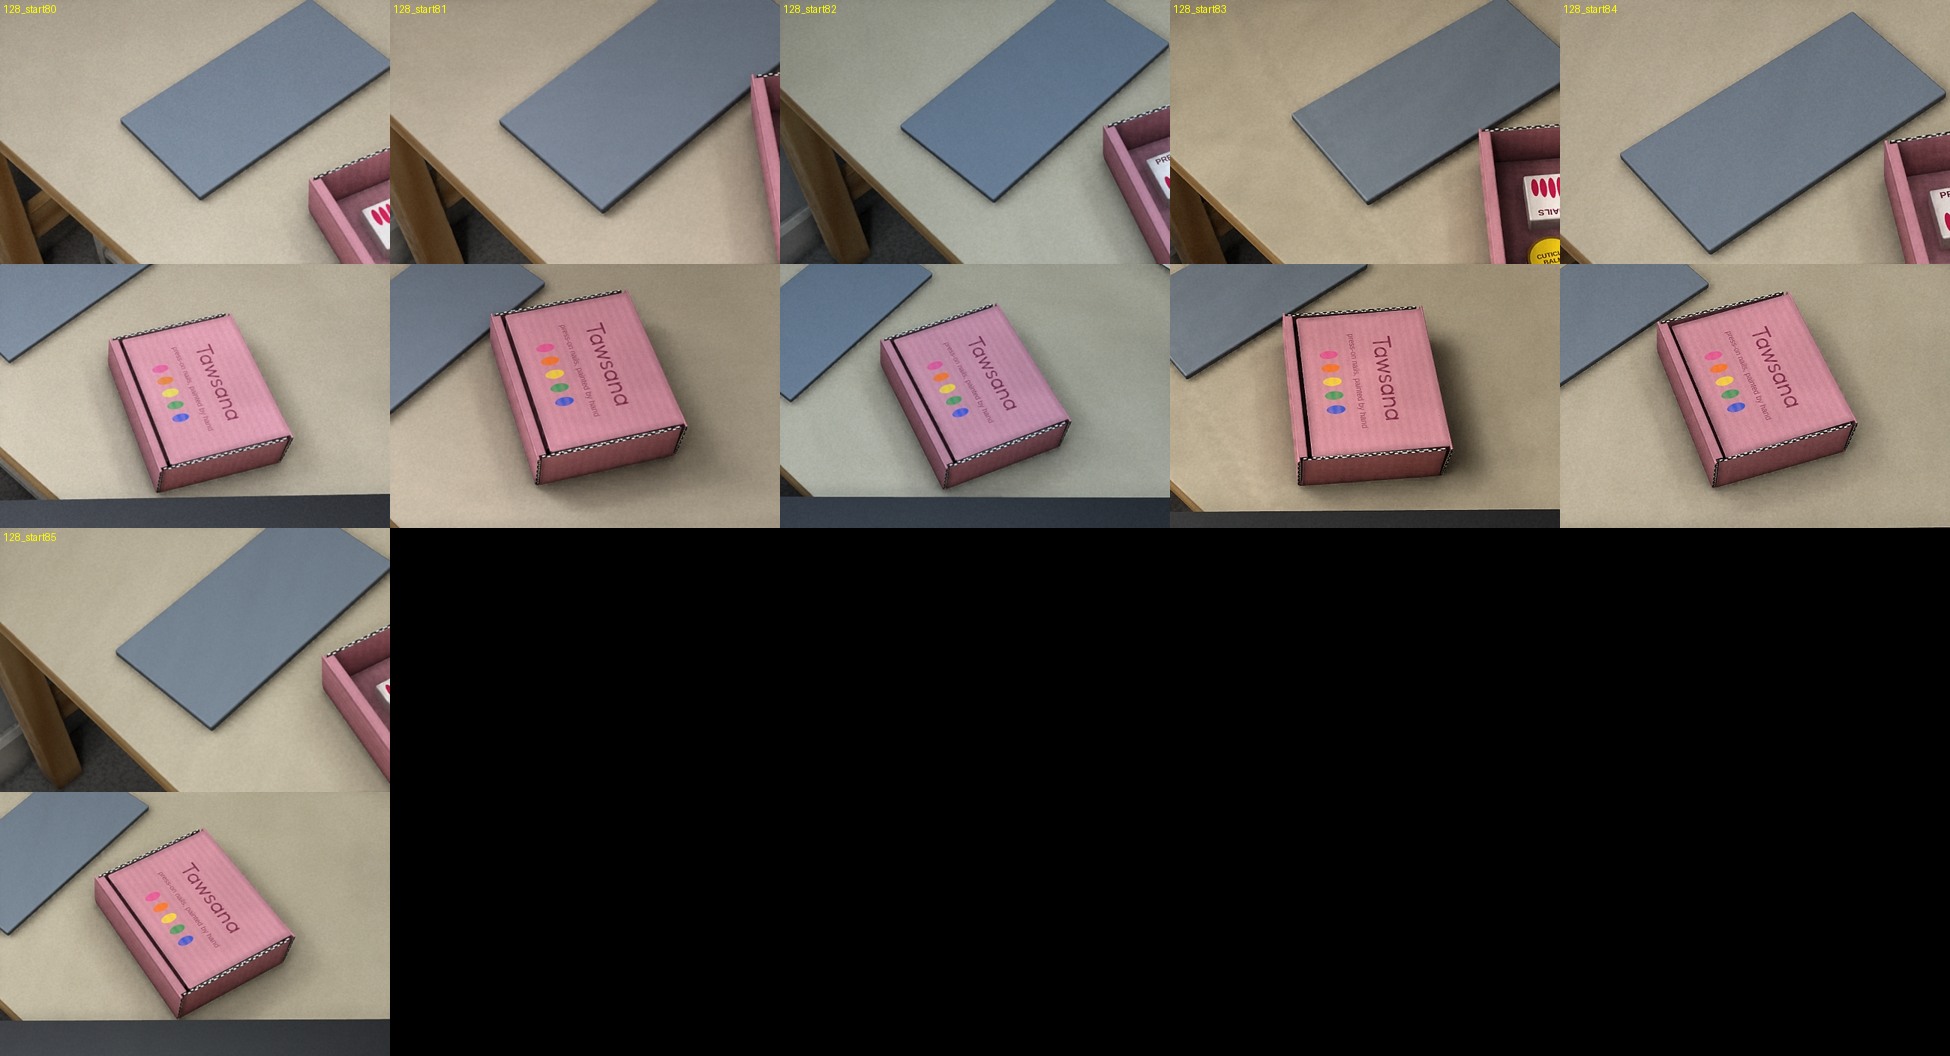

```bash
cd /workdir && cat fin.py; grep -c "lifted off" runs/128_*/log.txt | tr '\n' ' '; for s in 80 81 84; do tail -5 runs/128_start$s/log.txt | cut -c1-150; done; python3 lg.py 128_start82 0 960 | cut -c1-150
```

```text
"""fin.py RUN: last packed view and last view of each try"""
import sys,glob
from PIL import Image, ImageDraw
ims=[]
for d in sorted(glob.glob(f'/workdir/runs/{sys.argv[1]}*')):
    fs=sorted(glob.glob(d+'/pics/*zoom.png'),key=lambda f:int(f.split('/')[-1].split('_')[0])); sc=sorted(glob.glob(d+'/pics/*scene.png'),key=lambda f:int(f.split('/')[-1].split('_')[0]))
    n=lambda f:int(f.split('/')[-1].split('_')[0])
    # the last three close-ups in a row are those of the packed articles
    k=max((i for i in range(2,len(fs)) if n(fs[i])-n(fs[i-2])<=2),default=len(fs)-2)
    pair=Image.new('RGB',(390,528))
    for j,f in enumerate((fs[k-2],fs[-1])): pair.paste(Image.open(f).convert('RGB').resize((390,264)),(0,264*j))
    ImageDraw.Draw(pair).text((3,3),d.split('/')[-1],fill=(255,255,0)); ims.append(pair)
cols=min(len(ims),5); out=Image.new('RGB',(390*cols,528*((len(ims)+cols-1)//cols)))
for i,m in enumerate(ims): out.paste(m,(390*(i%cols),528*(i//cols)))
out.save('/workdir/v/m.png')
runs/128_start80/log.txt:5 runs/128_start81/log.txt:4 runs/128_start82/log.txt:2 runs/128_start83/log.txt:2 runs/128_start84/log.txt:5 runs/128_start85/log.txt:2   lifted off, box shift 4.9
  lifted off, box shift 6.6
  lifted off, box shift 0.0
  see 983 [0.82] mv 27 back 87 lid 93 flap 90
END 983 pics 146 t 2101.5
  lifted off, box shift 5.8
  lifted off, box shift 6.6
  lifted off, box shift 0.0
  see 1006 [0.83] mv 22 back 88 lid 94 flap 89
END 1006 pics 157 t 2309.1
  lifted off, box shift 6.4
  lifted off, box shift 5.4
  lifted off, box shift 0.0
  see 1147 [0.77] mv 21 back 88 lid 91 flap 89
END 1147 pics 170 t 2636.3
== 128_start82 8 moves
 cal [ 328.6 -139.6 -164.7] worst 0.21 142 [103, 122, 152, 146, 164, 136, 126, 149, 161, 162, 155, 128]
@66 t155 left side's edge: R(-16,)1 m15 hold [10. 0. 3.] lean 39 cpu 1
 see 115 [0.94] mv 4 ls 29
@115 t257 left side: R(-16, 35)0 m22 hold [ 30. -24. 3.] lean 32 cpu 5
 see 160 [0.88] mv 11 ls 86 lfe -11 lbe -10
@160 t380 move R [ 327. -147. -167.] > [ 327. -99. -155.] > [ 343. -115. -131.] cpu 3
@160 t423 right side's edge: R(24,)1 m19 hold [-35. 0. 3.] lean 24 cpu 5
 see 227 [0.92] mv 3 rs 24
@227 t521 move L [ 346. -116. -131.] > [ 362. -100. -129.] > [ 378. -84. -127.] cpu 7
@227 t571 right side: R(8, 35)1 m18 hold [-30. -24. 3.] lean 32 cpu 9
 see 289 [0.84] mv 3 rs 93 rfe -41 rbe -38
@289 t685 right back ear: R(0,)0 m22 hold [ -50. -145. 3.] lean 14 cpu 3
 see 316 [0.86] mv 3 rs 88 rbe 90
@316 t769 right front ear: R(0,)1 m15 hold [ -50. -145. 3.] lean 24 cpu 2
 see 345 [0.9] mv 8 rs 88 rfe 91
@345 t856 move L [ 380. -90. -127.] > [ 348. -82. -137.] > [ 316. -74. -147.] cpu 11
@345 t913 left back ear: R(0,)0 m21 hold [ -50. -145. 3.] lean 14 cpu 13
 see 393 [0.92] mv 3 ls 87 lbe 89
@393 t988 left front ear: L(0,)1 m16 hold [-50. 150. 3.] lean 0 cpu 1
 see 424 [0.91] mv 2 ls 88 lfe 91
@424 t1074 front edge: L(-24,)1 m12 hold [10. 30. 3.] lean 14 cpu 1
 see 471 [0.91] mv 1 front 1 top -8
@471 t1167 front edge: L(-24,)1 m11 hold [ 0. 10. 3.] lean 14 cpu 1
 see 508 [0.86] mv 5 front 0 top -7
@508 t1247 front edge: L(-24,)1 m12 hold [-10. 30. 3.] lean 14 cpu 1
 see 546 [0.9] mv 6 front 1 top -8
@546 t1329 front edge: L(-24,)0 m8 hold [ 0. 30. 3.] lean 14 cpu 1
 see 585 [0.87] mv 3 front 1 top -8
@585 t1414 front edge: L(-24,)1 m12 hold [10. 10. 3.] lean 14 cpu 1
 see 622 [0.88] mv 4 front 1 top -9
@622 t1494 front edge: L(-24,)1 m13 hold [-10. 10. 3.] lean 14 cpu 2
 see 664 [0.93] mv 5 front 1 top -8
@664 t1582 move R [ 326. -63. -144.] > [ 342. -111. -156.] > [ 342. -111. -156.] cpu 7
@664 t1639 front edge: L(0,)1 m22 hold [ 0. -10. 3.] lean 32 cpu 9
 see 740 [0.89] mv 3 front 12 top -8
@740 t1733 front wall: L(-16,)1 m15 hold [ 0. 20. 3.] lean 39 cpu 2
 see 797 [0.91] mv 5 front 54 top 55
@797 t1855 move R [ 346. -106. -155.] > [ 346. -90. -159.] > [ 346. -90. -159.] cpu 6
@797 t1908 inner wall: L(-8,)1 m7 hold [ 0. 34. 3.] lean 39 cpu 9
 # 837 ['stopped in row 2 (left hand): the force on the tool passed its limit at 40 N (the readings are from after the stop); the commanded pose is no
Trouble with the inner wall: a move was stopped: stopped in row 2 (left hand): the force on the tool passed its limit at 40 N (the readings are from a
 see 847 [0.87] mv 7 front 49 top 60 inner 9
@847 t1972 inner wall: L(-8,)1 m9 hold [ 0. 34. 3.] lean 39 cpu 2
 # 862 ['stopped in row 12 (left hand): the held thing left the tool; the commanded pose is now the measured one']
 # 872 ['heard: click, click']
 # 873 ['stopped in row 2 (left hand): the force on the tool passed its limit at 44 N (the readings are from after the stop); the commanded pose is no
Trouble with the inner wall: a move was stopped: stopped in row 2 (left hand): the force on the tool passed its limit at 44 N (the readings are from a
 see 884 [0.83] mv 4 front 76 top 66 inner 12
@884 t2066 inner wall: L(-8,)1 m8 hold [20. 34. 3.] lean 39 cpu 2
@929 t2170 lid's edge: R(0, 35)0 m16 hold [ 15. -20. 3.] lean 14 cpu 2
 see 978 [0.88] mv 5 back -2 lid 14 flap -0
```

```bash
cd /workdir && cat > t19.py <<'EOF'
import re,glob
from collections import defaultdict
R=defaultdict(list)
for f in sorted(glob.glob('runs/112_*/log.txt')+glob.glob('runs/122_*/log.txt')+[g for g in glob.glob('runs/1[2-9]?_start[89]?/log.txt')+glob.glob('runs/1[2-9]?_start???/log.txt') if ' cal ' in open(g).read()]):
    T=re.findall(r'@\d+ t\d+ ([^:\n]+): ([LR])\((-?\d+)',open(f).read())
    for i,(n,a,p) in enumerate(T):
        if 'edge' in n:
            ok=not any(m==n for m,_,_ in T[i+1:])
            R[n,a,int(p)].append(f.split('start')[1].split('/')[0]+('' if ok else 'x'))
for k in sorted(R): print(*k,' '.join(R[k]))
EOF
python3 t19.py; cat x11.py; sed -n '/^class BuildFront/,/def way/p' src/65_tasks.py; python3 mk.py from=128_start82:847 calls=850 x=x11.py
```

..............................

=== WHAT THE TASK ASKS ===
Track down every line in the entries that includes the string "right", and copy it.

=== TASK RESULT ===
@160 t423 right side's edge: R(24,)1 m19 hold [-35. 0. 3.] lean 24 cpu 5
@227 t571 right side: R(8, 35)1 m18 hold [-30. -24. 3.] lean 32 cpu 9
@289 t685 right back ear: R(0,)0 m22 hold [ -50. -145. 3.] lean 14 cpu 3
@316 t769 right front ear: R(0,)1 m15 hold [ -50. -145. 3.] lean 24 cpu 2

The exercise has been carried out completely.